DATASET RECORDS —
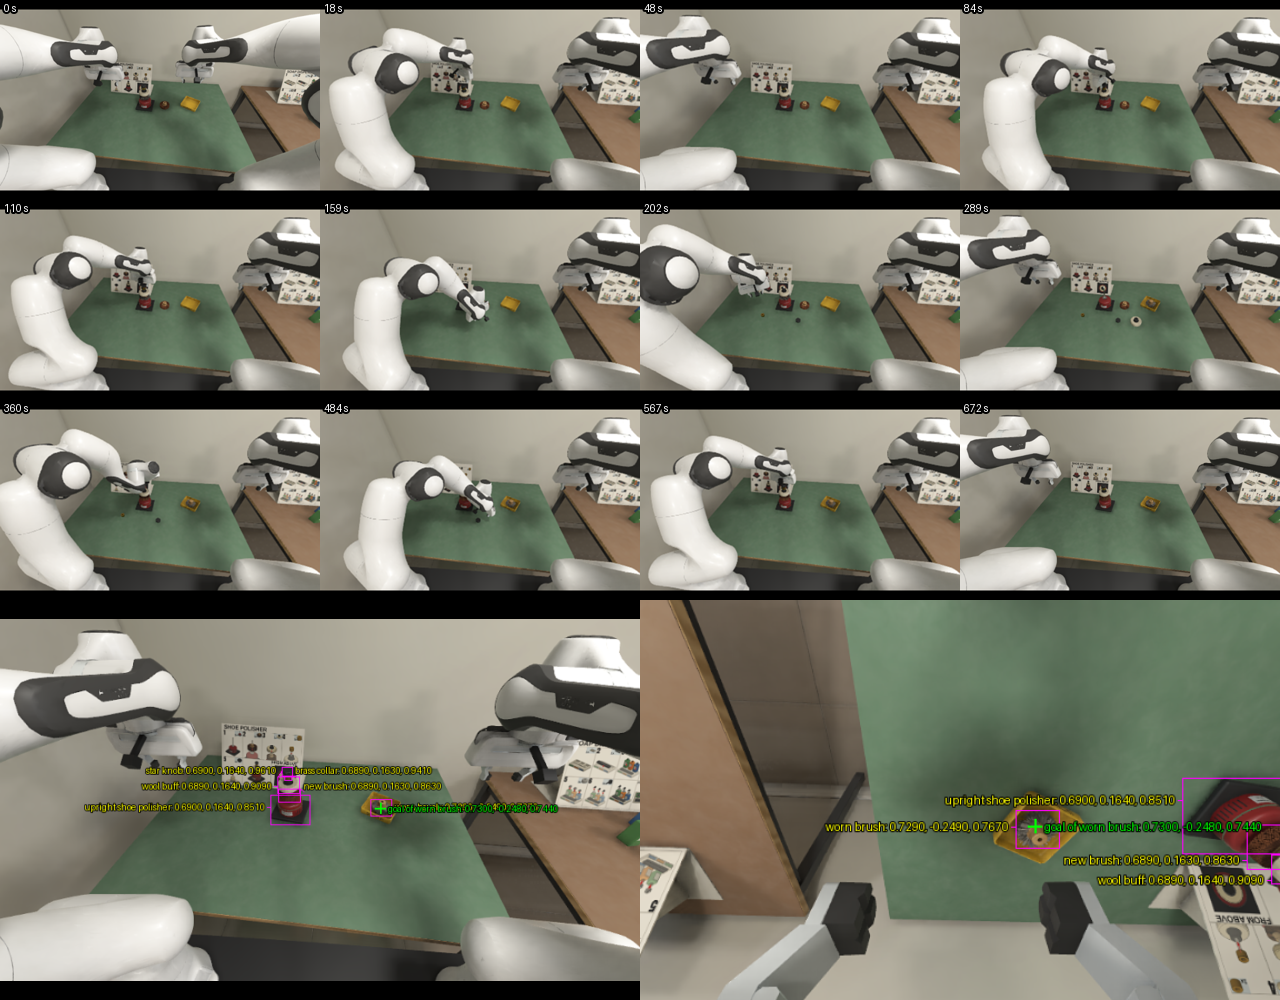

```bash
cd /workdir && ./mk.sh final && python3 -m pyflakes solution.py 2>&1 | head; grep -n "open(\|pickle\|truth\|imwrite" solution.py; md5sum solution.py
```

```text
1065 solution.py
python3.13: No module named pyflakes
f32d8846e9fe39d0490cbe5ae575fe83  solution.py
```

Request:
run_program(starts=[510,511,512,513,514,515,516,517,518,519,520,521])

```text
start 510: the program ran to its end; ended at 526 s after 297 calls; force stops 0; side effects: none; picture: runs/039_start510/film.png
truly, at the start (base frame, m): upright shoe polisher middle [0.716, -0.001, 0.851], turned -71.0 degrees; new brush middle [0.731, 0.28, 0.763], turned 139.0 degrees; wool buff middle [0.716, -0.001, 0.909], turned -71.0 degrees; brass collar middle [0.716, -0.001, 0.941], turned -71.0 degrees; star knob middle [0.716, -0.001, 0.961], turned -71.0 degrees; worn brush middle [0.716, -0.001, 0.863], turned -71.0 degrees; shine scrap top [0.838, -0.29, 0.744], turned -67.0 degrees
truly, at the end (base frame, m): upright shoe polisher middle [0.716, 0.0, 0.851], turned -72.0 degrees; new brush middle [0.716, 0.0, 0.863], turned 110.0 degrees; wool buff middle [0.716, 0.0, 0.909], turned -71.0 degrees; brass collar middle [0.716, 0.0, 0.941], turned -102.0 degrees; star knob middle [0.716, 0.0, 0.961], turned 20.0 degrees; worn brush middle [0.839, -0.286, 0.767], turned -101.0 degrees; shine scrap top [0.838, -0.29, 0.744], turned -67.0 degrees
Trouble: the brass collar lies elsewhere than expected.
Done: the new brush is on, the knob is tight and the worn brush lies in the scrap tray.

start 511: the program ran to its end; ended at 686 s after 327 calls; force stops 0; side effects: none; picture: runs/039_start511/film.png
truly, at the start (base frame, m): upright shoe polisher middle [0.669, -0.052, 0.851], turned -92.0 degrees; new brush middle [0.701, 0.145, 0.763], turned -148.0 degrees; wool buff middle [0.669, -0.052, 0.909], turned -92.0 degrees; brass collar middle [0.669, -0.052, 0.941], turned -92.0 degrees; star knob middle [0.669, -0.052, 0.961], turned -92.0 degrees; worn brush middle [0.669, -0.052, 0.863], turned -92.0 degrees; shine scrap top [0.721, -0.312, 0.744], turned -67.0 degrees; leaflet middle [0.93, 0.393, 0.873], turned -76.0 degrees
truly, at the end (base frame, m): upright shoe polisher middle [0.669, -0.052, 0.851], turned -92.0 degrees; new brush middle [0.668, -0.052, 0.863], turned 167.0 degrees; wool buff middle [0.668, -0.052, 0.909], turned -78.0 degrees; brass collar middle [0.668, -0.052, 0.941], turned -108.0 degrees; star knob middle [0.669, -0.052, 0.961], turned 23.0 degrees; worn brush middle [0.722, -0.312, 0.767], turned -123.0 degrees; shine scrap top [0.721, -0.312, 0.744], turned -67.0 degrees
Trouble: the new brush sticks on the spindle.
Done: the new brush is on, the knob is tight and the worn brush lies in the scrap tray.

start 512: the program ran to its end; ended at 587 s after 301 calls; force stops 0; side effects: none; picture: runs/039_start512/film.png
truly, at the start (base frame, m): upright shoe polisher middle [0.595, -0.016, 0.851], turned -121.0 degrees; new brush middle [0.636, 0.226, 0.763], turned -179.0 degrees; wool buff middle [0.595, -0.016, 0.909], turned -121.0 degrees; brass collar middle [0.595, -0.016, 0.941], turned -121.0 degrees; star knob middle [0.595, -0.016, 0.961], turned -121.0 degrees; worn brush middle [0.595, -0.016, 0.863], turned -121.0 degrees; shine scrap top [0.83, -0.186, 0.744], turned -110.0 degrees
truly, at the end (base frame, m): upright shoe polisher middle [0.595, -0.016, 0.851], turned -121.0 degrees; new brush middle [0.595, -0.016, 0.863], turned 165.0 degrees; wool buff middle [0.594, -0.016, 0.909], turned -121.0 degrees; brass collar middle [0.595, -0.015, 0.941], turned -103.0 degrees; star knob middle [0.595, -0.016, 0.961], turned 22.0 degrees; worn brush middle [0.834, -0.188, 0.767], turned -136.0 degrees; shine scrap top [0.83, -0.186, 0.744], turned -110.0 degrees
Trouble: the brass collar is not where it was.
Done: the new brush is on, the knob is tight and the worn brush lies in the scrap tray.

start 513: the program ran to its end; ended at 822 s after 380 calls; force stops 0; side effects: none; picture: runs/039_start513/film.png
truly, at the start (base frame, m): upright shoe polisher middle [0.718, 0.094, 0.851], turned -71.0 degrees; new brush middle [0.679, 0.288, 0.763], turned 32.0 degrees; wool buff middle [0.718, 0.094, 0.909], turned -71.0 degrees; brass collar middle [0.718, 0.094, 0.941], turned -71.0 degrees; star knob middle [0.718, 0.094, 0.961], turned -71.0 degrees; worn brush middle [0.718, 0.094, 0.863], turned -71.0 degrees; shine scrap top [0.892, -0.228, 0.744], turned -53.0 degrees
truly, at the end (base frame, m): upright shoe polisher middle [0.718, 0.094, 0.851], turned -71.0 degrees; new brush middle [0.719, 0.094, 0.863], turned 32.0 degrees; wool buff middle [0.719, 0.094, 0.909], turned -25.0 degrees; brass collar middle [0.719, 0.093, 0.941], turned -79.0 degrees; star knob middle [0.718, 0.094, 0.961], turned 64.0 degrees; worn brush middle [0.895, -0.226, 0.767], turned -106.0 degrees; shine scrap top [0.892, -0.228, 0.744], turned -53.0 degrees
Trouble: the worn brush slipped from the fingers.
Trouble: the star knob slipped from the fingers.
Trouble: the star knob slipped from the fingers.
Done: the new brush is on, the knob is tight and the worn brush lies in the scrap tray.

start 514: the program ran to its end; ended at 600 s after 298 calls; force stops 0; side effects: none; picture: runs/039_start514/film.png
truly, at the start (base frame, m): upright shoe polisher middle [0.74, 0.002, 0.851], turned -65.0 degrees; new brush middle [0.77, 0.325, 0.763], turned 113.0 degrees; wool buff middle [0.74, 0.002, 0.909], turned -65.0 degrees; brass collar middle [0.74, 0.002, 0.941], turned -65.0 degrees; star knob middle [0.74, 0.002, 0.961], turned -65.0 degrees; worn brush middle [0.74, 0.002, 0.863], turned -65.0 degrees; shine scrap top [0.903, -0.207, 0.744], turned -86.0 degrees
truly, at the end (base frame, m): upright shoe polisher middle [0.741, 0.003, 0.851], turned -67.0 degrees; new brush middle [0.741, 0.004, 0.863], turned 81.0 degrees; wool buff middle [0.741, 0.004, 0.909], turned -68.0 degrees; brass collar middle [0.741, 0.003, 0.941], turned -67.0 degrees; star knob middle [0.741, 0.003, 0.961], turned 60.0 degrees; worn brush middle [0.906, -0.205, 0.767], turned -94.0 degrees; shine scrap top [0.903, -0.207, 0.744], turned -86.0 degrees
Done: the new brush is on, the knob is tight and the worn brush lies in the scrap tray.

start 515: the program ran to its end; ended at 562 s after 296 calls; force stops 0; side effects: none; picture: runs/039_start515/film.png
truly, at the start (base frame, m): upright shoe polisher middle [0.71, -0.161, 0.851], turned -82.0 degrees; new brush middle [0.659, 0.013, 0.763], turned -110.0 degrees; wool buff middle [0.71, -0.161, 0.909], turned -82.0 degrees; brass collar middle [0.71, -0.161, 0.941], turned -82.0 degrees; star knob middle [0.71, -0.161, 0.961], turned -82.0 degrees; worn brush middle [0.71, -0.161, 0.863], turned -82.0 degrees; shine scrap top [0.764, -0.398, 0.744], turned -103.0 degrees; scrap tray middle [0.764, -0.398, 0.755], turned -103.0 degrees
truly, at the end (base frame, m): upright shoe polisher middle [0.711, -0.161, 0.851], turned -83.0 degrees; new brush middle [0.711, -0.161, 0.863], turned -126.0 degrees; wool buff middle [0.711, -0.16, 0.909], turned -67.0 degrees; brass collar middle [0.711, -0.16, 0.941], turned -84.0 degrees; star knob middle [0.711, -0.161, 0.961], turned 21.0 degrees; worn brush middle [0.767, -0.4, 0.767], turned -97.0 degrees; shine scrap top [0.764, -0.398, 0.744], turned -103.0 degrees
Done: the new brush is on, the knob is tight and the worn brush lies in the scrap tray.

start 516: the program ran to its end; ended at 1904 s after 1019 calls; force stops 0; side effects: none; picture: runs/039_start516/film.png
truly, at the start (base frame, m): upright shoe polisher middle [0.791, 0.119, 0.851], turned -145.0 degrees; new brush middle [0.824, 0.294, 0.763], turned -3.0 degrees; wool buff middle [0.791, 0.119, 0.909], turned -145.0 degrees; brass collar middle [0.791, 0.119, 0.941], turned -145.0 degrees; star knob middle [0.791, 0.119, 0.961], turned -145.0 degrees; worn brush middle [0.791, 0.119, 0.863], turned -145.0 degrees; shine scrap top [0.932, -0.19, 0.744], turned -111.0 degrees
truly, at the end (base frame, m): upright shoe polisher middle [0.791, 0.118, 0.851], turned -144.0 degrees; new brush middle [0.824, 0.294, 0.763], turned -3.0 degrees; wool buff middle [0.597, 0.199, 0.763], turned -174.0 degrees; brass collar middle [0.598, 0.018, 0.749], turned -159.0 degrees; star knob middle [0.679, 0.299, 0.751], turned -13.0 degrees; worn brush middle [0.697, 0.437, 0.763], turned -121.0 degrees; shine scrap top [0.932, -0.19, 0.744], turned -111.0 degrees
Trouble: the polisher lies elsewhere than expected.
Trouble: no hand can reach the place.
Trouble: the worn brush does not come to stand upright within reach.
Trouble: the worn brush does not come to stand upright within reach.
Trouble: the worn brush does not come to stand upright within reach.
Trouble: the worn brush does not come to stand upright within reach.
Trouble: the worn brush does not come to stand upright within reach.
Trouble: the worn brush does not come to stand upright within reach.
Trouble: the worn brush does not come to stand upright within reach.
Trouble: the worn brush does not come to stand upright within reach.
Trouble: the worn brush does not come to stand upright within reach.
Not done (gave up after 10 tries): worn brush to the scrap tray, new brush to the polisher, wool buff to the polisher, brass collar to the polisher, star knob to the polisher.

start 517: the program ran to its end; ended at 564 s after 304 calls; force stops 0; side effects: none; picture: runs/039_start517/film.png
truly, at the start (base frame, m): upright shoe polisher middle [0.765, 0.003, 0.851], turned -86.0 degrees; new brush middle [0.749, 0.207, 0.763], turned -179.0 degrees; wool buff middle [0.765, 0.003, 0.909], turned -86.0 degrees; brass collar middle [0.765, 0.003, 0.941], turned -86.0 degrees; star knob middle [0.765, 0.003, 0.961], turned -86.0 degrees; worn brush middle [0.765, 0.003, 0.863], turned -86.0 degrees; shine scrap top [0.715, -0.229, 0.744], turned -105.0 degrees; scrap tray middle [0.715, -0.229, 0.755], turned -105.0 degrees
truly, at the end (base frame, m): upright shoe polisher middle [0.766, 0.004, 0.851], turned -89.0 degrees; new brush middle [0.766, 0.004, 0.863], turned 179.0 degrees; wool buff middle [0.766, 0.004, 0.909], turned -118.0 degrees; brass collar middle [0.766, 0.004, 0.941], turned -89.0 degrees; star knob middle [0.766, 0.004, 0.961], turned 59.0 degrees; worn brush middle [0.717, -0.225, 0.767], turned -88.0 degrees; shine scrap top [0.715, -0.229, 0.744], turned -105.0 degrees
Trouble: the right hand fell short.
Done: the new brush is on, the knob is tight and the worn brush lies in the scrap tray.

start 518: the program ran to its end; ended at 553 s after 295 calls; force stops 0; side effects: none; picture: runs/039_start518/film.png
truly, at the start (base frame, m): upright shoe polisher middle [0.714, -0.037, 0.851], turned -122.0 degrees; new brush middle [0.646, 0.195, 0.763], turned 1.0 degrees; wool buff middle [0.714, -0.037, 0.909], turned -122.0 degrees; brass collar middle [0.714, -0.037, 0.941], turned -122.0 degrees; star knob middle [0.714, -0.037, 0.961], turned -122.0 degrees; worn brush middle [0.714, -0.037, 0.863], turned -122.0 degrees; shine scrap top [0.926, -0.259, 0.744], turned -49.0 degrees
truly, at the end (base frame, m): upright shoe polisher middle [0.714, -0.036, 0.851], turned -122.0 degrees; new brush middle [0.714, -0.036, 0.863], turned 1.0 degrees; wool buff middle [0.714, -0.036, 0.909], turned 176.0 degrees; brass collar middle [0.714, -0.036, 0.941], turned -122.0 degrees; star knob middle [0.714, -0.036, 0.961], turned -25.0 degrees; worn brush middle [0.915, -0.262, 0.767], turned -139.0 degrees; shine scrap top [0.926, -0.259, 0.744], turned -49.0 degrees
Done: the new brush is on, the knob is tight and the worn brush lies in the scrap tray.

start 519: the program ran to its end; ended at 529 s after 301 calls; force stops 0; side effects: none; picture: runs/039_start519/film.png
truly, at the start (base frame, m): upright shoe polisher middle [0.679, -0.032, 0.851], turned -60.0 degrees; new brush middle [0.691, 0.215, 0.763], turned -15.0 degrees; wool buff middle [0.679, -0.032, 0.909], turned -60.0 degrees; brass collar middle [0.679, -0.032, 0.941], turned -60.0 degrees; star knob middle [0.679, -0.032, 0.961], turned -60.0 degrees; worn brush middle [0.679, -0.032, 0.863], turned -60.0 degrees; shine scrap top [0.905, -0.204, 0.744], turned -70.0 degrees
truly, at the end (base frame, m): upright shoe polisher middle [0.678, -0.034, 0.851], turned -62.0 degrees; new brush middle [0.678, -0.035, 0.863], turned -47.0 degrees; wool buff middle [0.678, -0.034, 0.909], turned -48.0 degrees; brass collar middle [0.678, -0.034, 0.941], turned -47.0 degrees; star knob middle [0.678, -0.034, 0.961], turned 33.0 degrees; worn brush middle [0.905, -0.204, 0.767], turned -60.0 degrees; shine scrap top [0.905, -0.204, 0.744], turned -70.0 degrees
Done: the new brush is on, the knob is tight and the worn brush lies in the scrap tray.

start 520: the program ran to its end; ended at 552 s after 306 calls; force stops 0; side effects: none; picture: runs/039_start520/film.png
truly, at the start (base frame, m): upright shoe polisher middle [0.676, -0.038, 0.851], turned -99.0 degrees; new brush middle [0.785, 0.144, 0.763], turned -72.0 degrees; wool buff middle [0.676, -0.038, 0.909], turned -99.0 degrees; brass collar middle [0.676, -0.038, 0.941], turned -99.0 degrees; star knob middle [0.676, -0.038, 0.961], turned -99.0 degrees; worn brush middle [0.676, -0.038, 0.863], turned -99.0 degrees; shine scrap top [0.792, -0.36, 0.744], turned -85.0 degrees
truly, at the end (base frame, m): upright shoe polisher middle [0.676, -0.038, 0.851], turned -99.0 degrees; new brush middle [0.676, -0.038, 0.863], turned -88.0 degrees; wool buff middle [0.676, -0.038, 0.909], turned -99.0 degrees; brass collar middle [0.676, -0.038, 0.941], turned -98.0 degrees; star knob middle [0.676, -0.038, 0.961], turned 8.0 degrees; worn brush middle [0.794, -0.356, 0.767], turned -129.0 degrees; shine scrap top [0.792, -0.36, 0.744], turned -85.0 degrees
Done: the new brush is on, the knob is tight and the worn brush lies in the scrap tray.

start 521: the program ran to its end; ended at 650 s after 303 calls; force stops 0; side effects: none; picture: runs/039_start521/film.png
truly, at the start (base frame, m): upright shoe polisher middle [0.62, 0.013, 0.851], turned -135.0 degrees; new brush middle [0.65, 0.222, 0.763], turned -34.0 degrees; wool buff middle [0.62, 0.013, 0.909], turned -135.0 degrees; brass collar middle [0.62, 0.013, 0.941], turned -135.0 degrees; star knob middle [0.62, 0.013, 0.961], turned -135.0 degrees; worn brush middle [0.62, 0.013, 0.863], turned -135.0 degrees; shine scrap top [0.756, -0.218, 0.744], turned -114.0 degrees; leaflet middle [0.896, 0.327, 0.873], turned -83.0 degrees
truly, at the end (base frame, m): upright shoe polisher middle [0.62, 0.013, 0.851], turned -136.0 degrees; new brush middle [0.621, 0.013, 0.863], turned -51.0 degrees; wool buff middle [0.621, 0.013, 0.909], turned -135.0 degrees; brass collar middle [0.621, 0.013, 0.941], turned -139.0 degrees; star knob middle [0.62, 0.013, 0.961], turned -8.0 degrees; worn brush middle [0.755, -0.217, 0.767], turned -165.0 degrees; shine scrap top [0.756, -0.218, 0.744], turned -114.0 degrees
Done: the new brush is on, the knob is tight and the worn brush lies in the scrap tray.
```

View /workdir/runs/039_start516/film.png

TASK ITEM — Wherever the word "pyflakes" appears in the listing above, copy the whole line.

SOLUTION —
cd /workdir && ./mk.sh final && python3 -m pyflakes solution.py 2>&1 | head; grep -n "open(\|pickle\|truth\|imwrite" solution.py; md5sum solution.py
python3.13: No module named pyflakes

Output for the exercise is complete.